Catalytic Requirements for Alkanol, Alkane, Alkene, and CO Oxidation on Dispersed Metal Clusters

 

Catalytic Requirements for Alkanol, Alkane, Alkene, and CO Oxidation on Dispersed Metal Clusters

Weifeng Tu, Petar Lachkov, Yifei Yang, and Ya-Huei (Cathy) Chin*

Department of Chemical Engineering and Applied Chemistry, University of Toronto, Toronto, Canada

  *cathy.chin@utoronto.ca

Reactions of alcohol, alkane, alkene, or CO with oxygen on dispersed metal clusters are important pathways for synthesizing value-added chemicals and fuels, producing energy, or eliminating pollutants. These reactions occur via kinetically coupled reductant and oxygen activation steps on metal cluster surfaces.

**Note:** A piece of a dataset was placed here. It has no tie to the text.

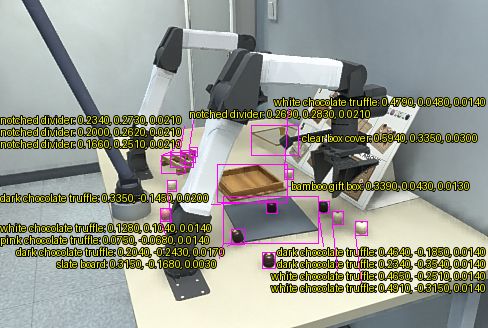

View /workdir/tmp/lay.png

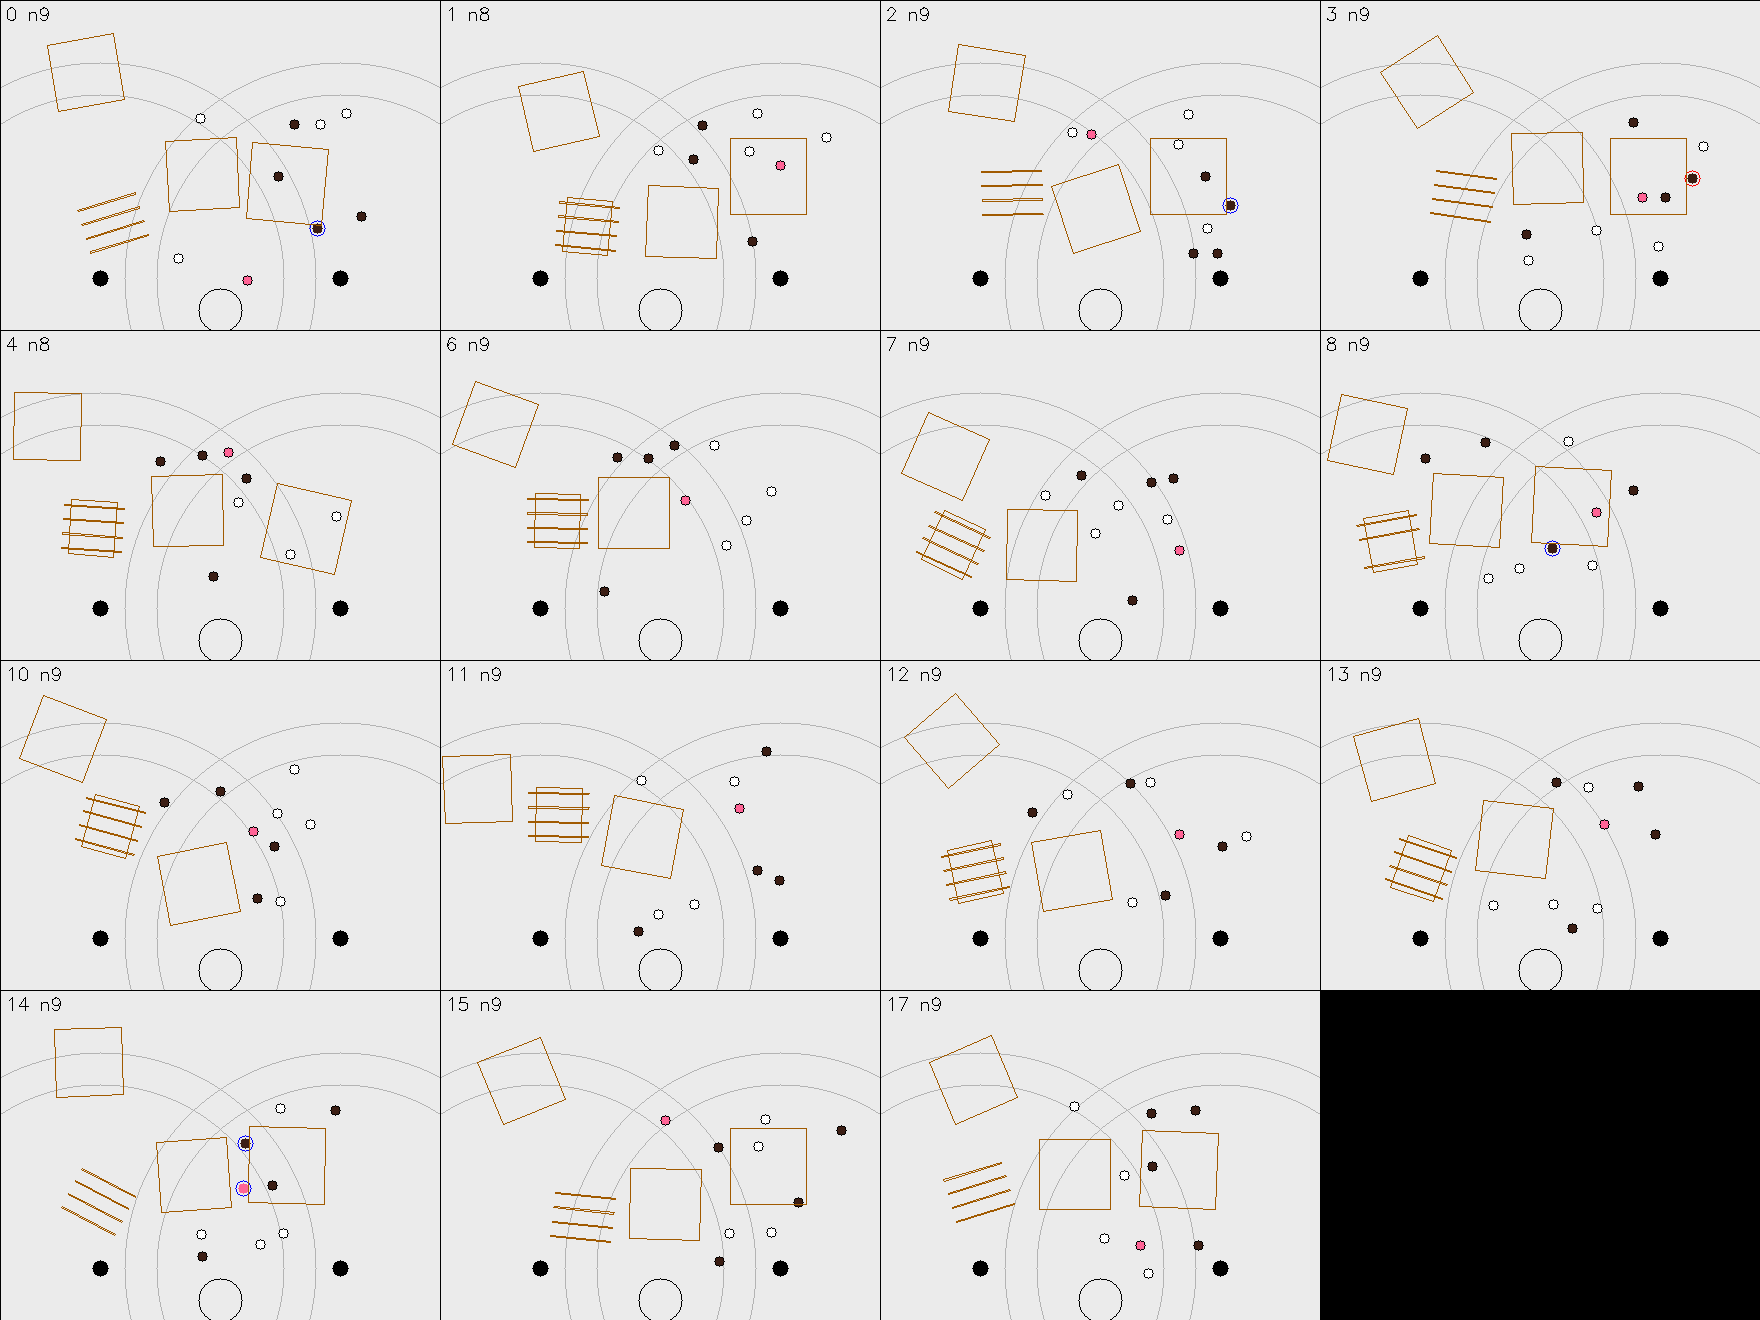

Here, we utilize kinetic and isotopic studies in combination with surface titration techniques to probe the elementary steps and their kinetic relevance, report the catalytic involvement of reactive oxidant species, and then discuss the mechanistic synergies across these oxidation reactions. We report a direct relation connecting the oxidant and reductant pressures to the bulk chemical state of the metal clusters, coverages of reactive oxygen species, and their reactivities in these oxidation reactions, demonstrated here for the case of methanol oxidative dehydrogenation and methane oxidation reactions. The oxidant and reductant pressure ratio determines the relative rates of oxygen activation and oxygen removal on cluster surfaces and thus the bulk chemical state, instantaneous oxygen coverages, and the relative abundance of oxygen atom pair, oxygen atom-oxygen vacancy pair, and metal atom pair at cluster surfaces. These site-pairs activate methanol via kinetically distinct routes, thus leading to different rate dependencies. For the case of CO oxidation, turnover rates vary with not only O* but also O₂* coverages and for propene epoxidation, the rates vary with reactive oxygen (O* and O₂*) and also with OOH* intermediates formed from hydrogen abstraction by O₂*. The presence of the diverse oxygen species and their distinct reactivities in activating the reductants lead to the marked difference in rates, selectivities, and the apparent complex kinetic dependence on reactant pressures.